Fotografias revelam violência do desabamento do tecto da EB1 de Galizes

Na ocasião, dia 17 de Abril, a professora lançava o desabafo: “matava-me o miúdo”. E, agora as fotografias comprovam o que poderia ter acontecido na noite anterior: uma verdadeira tragédia.

Parte do tecto de uma das salas da EB1 de Galizes ruiu durante a noite de 16 de Abril e, os destroços chegaram a provocar um buraco numa das pequenas mesas onde, na manhã seguinte, se deveria sentar um dos 16 alunos que frequenta a referida sala.

Valeu às crianças, o desabamento ter ocorrido durante a noite porque, caso contrário, pelo menos três seriam afectadas pelos destroços. Sem condições propícias para o normal funcionamento das actividades lectivas, as aulas foram retomadas na semana seguinte nas instalações da Sociedade de Recreio e Cultura dos Povos de Galizes e Vendas de Galizes.

Sublinhe-se que, no mesmo dia em que o tecto ruiu, um dos pais, em nome da comunidade, se revelou contra a deslocação dos alunos para outra escola fora de Galizes. “Vou fazer de tudo para que a escola não saia de Galizes”, referiu na ocasião Bruno Miranda.

O mesmo encarregado de educação, em declarações prestadas hoje ao correiodabeiraserra.com insistiu na defesa da manutenção da EB1 de Galizes e na necessidade de uma intervenção de fundo no edifício.

“As crianças não voltam a entrar na escola, sem que esta possua as condições de segurança, salubridade e higiene exigíveis”

Como documentam as fotografias, também o designado telheiro localizado nas traseiras da escola, apesar de coberto, não impede a entrada da chuva. “Ás vezes, as crianças nem podem ir à casa de banho”, disse Bruno Miranda, garantindo que, tal como ele, também os restantes pais estão dispostos a impedir que os seus filhos voltem para a EB1 sem que o espaço seja intervencionado. “As crianças não voltam a entrar na escola, sem que esta possua as condições de segurança, salubridade e higiene exigíveis”, avisou Miranda.

Na opinião do também professor, agora, seria o momento certo para a realização das necessárias obras, já que decorrem os trabalhos de arranjo do tecto que ruiu.

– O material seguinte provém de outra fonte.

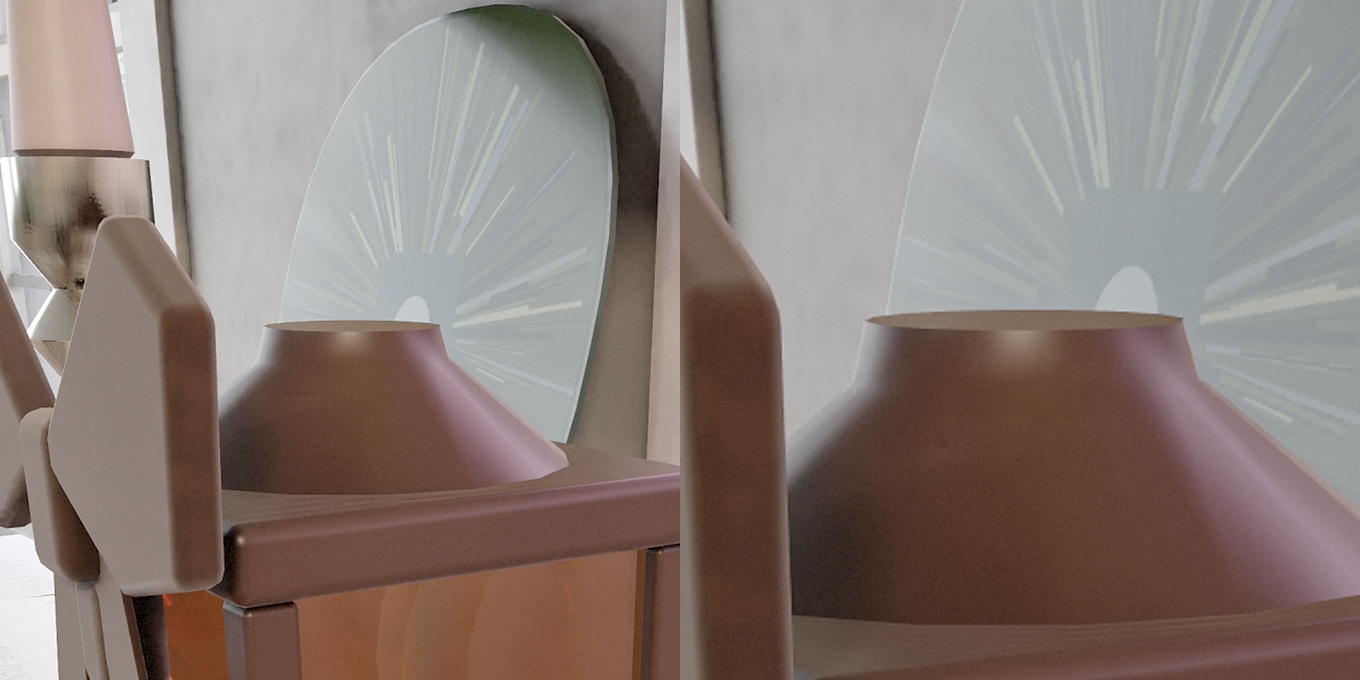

De acordo com Miranda, os alunos estão agora em melhores condições na sede da associação local, do que estavam na EB1, já que para almoçarem não necessitam de se deslocar como faziam habitualmente.

De facto, a questão em torno do almoço é outra das preocupações partilhadas pelos pais dos 35 alunos que frequentam a escola. “Em dias de chuva vêm com os pés todos molhados”, chegou a dizer ao correiodabeiraserra.com uma mãe, que se encontrava à porta da escola no passado dia 17 de Abril.

Os pais pedem que a zona do telheiro – que já sofreu um desabamento – seja intervencionada e adaptada para refeitório. “Temos condições para isso”, sublinha Bruno Miranda, lamentando que tenham sido feitas obras em escolas bem mais pequenas e algumas delas já fechadas.

Na passada segunda-feira, pais e professores convocaram uma reunião para analisar estes e outros assuntos, mas por falta de convocatória escrita – como foi adiantado a este jornal – a Câmara Municipal de Oliveira do Hospital e o Agrupamento de Escolas Brás Garcia de Mascarenhas não se fizeram representar. Foi, por isso, agendada nova reunião para as 19h00 do próximo dia 5 de Maio.

Sublinhe-se que em declarações prestadas no dia 17 de Abril, a vereadora da Educação da Câmara Municipal de Oliveira do Hospital, Fátima Antunes, garantiu que o normal funcionamento das aulas seria retomado o mais brevemente possível, depois de realizadas as necessárias obras no tecto que desabou.